Rules for journal reviewing

In SIAM News (Sep 2021), R. Laubenbacher lists five rules to guide the peer review process:

  1. Treat other writer's manuscripts as you would want them to treat your own.
  2. Respond to inquiries from editors and editorial staff in reasonable time, usually as soon as possible. Reject reviewing immediately if you don't have time.
  3. Review manuscripts if you can offer constructive criticism. It's possible to review manuscripts that are not directly in your field of expertise. In this case, provide commentary on how accessible the manuscript is for researchers of an adjacent field.
  4. Reviews should help both authors and editors.
  5. Delays and other issues should be communicated with the editorial staff as soon as possible.

Conducting peer review

Multiple reads

{The review checklist by Taylor & Francis} suggests to read the article in multiple iterations. The first read should be a high-level read that focuses on the big picture. This should give a first impression of:

  1. Clarity of the manuscript
  2. Novelty of the research
  3. Study design and methodology

The second read should be more detailed and focus on specific things per section.

Major vs. minor issues

An important part is the distinction between major and minor issues. As far as I can tell, most dissatisfaction with reviewer comments is related to a reviewer confusing a minor issue with a major issue. Major issues are concerns that address things directly related to the scope of the manuscript.
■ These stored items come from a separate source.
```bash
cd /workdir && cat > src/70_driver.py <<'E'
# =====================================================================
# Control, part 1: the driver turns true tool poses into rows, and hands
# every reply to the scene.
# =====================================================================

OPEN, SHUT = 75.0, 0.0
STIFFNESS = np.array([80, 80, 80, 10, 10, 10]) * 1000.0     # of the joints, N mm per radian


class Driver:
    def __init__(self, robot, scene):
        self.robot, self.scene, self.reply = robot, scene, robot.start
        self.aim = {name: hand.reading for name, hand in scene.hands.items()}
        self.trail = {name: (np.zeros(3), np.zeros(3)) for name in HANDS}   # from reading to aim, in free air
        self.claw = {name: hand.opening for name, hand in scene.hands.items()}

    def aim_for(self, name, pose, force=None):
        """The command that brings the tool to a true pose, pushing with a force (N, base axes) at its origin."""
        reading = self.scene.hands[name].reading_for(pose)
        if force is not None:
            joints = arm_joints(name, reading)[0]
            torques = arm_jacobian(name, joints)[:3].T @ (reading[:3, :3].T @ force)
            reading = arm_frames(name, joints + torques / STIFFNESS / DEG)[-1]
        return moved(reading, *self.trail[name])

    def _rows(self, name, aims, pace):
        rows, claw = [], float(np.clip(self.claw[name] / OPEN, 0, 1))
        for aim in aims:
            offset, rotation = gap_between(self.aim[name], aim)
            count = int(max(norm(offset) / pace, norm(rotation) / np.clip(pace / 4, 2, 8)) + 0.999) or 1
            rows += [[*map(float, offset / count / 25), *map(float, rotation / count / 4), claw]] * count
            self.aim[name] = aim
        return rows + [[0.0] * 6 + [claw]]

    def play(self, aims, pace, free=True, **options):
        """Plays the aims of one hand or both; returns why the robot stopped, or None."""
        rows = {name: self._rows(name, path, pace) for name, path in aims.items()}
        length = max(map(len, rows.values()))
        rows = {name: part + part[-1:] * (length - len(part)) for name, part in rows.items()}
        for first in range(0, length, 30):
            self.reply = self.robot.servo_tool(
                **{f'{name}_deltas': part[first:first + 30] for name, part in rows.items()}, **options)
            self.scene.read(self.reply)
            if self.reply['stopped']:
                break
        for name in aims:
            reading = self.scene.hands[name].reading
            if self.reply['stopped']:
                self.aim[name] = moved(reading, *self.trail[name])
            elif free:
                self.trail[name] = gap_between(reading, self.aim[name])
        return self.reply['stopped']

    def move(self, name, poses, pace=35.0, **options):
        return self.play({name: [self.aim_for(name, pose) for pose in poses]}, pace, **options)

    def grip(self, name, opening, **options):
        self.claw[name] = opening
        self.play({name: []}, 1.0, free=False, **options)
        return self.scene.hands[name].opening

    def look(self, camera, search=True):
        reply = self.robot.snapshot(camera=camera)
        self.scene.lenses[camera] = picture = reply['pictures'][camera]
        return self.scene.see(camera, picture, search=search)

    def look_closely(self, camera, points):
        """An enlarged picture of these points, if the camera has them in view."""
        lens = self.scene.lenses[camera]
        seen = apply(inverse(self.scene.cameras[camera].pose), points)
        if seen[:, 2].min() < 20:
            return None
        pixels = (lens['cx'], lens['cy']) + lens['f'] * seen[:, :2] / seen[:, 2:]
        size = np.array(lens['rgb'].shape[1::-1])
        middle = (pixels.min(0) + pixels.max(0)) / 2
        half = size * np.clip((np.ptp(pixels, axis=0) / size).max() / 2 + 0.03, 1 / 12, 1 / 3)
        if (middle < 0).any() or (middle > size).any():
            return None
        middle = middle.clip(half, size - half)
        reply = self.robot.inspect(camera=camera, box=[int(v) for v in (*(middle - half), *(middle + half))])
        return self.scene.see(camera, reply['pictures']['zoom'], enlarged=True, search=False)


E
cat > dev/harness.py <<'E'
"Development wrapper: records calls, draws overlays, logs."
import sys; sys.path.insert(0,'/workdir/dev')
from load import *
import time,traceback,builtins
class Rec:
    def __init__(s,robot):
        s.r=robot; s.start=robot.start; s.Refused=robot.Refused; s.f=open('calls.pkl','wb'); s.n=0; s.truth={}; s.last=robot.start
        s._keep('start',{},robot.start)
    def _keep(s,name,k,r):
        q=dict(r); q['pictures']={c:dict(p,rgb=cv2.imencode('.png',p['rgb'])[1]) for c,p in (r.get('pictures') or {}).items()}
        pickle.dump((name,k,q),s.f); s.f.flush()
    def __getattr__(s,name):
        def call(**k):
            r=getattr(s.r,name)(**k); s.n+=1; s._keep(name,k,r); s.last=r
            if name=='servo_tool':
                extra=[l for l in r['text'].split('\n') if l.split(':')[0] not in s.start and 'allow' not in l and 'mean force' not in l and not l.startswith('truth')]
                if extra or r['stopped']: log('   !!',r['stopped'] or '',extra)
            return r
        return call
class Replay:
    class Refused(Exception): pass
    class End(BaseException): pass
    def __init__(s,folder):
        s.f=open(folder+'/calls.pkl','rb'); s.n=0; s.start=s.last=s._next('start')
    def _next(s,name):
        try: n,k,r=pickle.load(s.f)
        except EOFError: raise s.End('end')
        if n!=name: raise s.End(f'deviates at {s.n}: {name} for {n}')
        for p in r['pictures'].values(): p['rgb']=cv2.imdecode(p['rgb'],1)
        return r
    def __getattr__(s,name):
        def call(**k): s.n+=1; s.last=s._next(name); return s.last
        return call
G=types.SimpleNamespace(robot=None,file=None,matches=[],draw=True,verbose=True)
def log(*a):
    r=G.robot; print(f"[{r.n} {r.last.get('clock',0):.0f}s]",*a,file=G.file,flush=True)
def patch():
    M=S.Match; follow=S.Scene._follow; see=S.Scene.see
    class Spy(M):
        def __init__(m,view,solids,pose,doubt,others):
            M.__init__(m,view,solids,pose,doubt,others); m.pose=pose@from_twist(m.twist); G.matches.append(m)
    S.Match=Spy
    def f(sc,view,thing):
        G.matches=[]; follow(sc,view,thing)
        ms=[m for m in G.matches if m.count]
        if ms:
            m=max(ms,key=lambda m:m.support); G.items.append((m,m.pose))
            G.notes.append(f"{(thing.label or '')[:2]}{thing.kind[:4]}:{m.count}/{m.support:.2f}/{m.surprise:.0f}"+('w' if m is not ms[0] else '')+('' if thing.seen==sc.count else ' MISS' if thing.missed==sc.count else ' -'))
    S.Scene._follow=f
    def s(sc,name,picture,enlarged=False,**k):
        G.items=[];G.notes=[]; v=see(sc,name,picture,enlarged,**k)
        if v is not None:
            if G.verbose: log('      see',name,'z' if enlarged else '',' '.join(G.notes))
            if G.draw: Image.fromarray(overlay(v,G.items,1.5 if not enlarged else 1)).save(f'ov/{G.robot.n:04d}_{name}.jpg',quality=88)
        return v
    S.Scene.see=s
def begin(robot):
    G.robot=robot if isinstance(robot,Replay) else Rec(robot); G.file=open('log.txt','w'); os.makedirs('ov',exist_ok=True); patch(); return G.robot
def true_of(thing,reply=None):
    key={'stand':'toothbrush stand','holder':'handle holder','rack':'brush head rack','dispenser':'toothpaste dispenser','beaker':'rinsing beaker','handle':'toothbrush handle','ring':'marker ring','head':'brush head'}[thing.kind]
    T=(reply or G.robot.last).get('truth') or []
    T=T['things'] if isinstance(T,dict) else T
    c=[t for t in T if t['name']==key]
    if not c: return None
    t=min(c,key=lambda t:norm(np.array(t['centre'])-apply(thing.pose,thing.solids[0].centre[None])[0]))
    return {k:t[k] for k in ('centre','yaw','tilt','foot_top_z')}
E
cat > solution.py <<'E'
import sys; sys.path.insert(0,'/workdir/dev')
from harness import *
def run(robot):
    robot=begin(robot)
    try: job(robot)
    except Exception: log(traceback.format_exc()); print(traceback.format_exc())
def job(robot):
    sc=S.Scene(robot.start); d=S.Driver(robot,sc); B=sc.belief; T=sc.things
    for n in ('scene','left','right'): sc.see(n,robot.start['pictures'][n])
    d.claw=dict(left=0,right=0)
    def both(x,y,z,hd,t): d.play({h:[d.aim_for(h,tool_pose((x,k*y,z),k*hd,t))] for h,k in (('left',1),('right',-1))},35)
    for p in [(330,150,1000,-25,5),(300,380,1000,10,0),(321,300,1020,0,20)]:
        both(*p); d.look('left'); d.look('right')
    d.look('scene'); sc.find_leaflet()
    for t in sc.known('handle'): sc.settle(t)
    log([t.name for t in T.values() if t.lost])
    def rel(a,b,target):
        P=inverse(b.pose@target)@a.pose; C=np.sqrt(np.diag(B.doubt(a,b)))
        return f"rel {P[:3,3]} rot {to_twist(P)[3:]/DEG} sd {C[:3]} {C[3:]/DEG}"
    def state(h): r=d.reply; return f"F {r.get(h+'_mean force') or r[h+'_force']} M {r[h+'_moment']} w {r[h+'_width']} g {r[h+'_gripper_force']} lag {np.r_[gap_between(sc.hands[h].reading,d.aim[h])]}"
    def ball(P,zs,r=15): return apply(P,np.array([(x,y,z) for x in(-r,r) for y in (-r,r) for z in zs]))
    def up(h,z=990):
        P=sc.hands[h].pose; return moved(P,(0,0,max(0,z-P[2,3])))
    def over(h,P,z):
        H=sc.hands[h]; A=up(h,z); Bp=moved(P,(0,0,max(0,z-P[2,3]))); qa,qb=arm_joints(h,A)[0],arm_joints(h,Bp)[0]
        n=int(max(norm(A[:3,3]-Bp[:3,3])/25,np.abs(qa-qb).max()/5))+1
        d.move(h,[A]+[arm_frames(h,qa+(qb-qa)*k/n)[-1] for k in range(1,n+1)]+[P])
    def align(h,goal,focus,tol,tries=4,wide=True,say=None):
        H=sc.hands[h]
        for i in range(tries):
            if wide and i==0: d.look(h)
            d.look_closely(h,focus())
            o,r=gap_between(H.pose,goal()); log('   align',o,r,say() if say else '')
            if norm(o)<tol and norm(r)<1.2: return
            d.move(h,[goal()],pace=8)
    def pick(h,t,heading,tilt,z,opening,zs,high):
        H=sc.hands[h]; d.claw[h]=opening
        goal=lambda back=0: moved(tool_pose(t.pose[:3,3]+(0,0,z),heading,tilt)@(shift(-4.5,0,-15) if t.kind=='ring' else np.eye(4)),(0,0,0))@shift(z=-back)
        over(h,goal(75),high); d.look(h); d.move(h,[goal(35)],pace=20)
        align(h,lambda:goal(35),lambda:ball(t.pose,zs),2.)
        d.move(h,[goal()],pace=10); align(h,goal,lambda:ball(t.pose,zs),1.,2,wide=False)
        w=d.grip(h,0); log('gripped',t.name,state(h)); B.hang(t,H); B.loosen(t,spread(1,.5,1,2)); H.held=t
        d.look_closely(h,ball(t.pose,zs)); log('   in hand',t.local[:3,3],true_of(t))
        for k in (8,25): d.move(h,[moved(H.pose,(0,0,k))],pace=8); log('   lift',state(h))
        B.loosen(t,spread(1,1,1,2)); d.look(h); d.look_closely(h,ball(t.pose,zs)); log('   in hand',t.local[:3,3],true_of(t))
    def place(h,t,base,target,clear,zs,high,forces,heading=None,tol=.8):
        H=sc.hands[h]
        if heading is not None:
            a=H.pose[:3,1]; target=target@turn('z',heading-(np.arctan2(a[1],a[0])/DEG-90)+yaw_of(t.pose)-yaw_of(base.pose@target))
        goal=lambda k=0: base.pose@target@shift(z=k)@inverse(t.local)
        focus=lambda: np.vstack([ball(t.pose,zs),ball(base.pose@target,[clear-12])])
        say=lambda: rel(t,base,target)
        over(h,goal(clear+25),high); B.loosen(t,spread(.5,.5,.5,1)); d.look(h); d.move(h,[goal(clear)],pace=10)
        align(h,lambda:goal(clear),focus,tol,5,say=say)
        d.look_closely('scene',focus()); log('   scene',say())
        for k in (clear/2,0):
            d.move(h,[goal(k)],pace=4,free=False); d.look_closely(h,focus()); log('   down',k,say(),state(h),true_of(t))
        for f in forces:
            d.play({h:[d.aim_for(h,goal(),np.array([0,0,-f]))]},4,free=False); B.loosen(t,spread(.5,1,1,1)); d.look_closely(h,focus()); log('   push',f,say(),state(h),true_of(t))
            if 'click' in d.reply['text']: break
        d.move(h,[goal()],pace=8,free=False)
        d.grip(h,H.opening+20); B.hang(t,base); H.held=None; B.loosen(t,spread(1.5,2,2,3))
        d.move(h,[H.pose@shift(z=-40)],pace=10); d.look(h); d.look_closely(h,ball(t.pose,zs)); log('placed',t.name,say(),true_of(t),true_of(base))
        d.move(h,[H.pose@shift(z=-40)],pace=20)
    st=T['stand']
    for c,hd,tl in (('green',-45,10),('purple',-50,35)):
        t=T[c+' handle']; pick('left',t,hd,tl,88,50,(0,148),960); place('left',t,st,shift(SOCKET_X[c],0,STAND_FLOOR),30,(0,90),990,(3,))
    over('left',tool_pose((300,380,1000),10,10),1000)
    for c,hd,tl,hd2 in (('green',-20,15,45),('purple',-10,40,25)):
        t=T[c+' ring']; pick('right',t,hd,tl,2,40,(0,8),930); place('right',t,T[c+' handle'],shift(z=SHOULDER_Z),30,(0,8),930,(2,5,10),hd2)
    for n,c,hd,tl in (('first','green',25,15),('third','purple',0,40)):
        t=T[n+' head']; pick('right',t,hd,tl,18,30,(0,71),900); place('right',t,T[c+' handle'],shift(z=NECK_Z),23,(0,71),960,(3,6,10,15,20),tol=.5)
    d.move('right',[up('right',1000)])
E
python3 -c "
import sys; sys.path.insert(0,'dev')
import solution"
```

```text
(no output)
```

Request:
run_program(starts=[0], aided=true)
Everything else, for example missing references and presentation of research, are minor issues.

Writing the review

To write a good review, {P. Dunlavey} refers to A. Rapoport's guidelines for fair and critical commentary:

  1. Attempt to re-express your target's position clearly
  2. List points of agreement (especially if they are not generally agreed on)
  3. Mention insights you gained
  4. Only then are you permitted to say so much as a word of rebuttal or criticism

This aligns well with the {PLOS guidelines}, which suggests the following structure of a review:

  1. Summary of the research and overall impression
  2. Discussion of specific areas of improvement
  3. Other points

Ethical guidelines for peer reviewers are discussed by {the Committee on Publication Ethics}. Most of the points are common-sense, but it's a good read in any case.